Download Variations in the structure and rheology of the lithosphere.

Variations in the structure and rheology of the lithosphere.
J. Jackson (1*)
(1) University of Cambridge, Bullard Laboratories, Madingley Road, Cambridge CB3 0EZ, UK
*Corresponding authorː [email protected]
Differences in the structure, composition and rheology of the lithosphere between the oceans,
young orogenic belts and the ancient Precambrian shields are responsible for first-order variations in
tectonic history seen at the Earth’s surface over geological time. The last decade has seen a number
of developments in the understanding of the lithosphere, some of which have challenged previously
accepted views, and opened up many new directions in research.
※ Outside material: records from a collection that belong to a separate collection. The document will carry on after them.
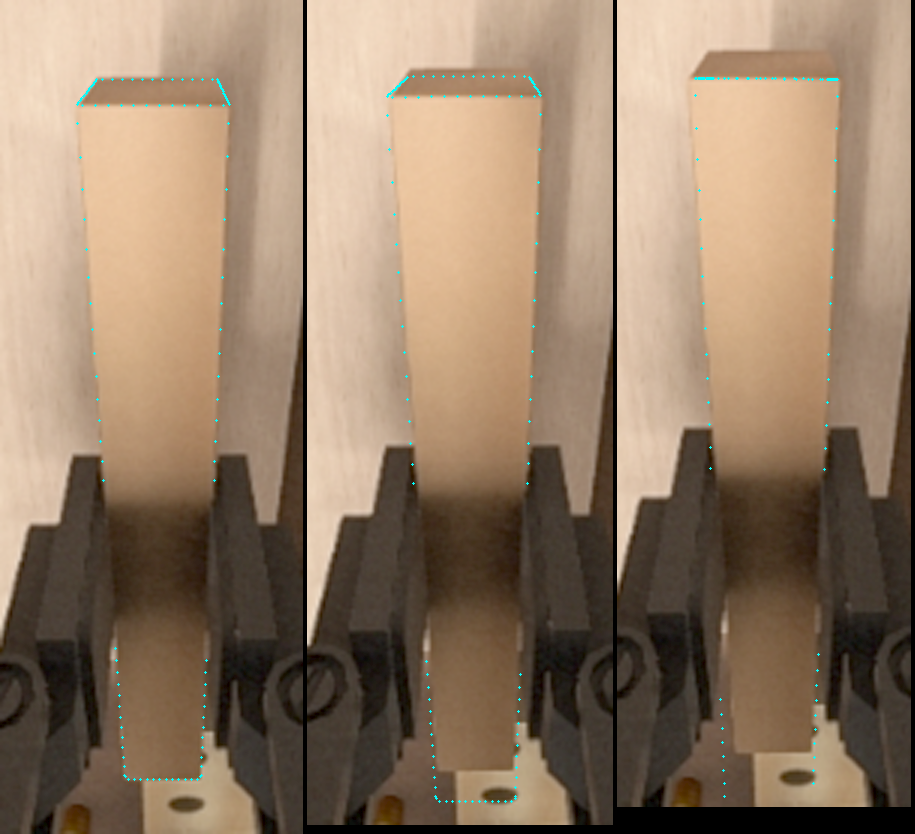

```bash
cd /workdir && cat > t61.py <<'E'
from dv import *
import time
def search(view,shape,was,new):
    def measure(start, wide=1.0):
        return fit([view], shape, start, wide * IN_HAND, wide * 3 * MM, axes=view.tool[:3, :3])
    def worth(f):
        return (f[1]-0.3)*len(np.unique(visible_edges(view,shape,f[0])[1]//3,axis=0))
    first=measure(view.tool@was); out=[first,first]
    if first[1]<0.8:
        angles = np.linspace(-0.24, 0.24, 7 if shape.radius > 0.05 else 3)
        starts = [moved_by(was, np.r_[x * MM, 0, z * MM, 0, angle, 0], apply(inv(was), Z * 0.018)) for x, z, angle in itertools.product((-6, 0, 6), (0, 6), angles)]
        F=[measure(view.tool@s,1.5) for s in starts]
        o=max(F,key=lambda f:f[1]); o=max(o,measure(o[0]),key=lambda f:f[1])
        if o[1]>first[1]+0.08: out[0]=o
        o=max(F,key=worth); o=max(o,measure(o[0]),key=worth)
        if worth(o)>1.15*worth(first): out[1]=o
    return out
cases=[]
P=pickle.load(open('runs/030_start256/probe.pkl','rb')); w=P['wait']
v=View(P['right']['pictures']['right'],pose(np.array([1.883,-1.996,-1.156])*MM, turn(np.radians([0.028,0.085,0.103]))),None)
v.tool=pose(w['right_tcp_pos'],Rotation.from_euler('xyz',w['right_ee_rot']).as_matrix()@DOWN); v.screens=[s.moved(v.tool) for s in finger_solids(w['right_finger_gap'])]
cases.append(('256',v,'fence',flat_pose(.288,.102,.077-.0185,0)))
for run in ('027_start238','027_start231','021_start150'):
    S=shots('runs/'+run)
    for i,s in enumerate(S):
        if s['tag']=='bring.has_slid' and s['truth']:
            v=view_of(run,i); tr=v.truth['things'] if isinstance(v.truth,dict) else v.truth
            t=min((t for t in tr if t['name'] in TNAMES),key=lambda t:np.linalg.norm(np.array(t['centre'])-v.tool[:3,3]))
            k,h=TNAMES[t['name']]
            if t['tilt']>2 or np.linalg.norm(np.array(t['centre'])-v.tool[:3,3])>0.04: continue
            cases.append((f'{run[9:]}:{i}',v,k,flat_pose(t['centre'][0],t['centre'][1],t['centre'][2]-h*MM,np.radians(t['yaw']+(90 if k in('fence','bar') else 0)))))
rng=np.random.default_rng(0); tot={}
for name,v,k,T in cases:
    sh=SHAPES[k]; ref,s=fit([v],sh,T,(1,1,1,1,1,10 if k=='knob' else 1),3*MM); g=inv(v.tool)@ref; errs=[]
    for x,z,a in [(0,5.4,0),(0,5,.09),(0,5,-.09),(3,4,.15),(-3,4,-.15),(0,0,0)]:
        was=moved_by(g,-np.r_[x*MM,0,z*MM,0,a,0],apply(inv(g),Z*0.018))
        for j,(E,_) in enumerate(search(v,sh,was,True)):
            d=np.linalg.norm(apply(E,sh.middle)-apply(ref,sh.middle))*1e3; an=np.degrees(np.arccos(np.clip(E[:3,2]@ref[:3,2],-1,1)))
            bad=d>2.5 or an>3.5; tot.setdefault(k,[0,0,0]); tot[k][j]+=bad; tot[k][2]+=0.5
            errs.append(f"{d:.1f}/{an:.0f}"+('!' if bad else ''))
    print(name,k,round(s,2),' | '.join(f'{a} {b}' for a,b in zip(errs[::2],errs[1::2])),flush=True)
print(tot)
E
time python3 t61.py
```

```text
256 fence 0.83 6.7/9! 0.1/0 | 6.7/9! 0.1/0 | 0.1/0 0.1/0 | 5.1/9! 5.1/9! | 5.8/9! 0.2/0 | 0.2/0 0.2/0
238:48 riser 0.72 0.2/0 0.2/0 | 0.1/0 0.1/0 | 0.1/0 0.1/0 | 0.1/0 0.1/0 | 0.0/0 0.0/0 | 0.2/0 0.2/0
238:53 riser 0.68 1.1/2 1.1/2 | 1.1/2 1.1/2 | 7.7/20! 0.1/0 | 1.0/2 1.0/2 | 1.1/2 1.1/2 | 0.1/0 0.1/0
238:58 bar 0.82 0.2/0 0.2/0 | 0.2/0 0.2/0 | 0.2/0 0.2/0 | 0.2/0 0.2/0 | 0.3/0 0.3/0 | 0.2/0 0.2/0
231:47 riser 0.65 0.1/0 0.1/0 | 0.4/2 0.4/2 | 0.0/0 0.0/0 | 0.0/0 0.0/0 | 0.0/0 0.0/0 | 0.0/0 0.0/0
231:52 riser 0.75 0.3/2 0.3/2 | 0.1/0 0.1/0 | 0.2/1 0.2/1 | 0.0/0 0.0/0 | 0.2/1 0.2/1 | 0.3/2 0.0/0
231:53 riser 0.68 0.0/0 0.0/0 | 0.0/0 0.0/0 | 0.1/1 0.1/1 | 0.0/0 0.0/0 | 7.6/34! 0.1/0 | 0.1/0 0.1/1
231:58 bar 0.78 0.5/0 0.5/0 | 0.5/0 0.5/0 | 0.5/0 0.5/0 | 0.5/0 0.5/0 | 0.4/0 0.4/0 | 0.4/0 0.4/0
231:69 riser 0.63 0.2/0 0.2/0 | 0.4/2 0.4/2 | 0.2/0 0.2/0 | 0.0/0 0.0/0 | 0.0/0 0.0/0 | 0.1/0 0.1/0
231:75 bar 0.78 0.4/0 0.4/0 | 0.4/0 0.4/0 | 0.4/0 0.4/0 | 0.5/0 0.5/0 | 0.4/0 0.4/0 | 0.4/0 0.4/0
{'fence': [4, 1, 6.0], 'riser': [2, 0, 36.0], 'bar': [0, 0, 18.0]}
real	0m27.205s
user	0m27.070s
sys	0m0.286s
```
A coherent picture is now
emerging that reconciles observations from fields as diverse as seismology, gravity, heat flow, rock
mechanics, metamorphic petrology and geochemistry.
The principal points of this new view are as follows:
1) Earthquakes in the mantle are confined to regions colder than about 600oC.
2) With very few exceptions, earthquakes everywhere are confined to a single seismogenic
layer which, in the oceans is limited by the 600oC isotherm, in young orogenic belts is
typically limited to the upper crust (~350oC), and in ancient shields may include the whole
crust (in material as hot as 600oC. An apparent exception is in the Himalaya, where the
seismogenic lower crust of India underthrusts the seismogenic upper crust of Tibet, giving a
bimodal depth distribution, but one that is not in steady-state and has no generic
significance for continental rheology.
3) Where it is well resolved, the elastic thickness is everywhere less than the seismogenic
thickness, and nowhere do the data require it to exceed the seismogenic thickness. This
observation is consistent with long-term strength residing in the seismogenic layer, and
regions of active deformation, the mantle generally plays no role in the long-term support of
loads on the continents.
4) Lateral strength changes in the continents between ancient shields and young orogenic
regions are important and cannot be represented by a laterally uniform continental
rheology. They allow mountains to be supported by their adjacent forelands without
requiring the mantle beneath the forelands to be strong.
5)
The great strength of the ancient shields, responsible for lower crustal earthquakes and
larger elastic thickness than in younger continental lithosphere, is related to the composition
of the lower continental crust, which is probably dominated by a dry granulite facies mineral
assemblage.
6) The cause of the granulite metamorphism is likely to be continental collision, resulting in
extreme crustal thickening and internal heat production, causing melting and the removal of
water by the extraction of granite. This was probably common in the Archean, when
radiogenic production was greater, but may be happening today in Tibet.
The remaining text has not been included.